Her startled face told him. “So that’s it,” he said. He thumbed the book through. “Why, these guys can’t operate without this list… the dope buyers must be hopping mad.” He shut his eyes and tried to think.
“How… how did you get that?” she asked.
He opened his eyes. “I got it from Cattley’s joint. Annabel came down to look for it, and I took it off her. This makes things pretty clear. Hell! They certainly operated in a big way. Look at those names, for God’s sake.”
She put her hand on his arm. “They’ll get it away from you,” she said, fear coming into her eyes. “It means millions to them.”
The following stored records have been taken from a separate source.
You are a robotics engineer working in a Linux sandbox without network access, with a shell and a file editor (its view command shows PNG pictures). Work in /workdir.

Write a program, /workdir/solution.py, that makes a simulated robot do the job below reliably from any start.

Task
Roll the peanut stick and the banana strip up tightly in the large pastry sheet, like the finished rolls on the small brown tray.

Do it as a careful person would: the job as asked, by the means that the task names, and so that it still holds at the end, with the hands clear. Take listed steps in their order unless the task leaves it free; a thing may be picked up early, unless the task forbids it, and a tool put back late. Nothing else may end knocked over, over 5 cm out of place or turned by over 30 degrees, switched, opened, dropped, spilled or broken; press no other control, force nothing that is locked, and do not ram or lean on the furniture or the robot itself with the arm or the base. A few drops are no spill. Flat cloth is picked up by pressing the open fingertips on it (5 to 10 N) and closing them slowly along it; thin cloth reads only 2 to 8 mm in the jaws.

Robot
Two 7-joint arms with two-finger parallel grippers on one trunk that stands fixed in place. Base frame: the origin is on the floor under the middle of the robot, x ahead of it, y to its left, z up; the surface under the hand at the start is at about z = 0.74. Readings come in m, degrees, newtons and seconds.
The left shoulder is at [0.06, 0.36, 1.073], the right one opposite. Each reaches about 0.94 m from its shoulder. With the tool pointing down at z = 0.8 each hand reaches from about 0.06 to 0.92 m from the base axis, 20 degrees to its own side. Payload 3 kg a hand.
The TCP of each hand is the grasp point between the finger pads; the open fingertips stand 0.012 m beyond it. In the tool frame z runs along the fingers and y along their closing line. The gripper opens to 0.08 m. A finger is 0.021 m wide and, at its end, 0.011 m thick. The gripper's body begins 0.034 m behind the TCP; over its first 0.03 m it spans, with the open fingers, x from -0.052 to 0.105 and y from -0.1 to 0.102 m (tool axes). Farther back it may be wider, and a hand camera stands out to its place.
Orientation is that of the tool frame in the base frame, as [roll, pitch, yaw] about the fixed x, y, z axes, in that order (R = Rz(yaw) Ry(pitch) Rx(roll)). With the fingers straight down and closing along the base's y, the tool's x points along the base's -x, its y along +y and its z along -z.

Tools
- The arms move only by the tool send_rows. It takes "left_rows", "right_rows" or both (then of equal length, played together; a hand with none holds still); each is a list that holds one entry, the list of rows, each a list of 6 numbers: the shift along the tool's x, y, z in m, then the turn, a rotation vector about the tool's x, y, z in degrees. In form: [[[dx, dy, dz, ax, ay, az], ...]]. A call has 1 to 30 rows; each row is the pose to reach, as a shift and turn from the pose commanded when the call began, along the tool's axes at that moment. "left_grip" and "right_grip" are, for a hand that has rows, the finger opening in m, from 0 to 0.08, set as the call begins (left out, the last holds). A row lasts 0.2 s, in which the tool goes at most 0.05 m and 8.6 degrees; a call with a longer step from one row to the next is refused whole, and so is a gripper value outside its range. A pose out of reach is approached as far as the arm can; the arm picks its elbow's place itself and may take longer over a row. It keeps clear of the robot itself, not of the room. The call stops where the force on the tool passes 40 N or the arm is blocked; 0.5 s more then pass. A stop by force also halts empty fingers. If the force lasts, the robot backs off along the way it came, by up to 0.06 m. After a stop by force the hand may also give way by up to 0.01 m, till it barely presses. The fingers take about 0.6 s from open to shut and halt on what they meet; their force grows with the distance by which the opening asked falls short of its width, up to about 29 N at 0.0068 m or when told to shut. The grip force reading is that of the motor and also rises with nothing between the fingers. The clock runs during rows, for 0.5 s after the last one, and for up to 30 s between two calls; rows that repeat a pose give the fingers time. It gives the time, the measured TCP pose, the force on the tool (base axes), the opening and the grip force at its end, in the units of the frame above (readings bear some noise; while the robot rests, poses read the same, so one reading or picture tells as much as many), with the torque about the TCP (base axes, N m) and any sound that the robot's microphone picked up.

Duffy turned on his elbow and looked at her. His tired eyes searched her face. “You know,” he said, speaking slowly, “years ago, I used to think of being in a spot like this. To have the chance of grabbing a million dollars from a bunch of toughs. Well, I’ve got my chance. I’m going to play the ends against the middle.”
“What do you mean?”
“If they find you’ve squawked, you’re going to be washed up. I like you, honey. Will you come in on this with me?”
Her eyes became shrewd again. “How?”
“This guy Morgan,” Duffy said, “you ain’t heard about him. I can’t quite see how he fits, except he’s looking for easy dough.”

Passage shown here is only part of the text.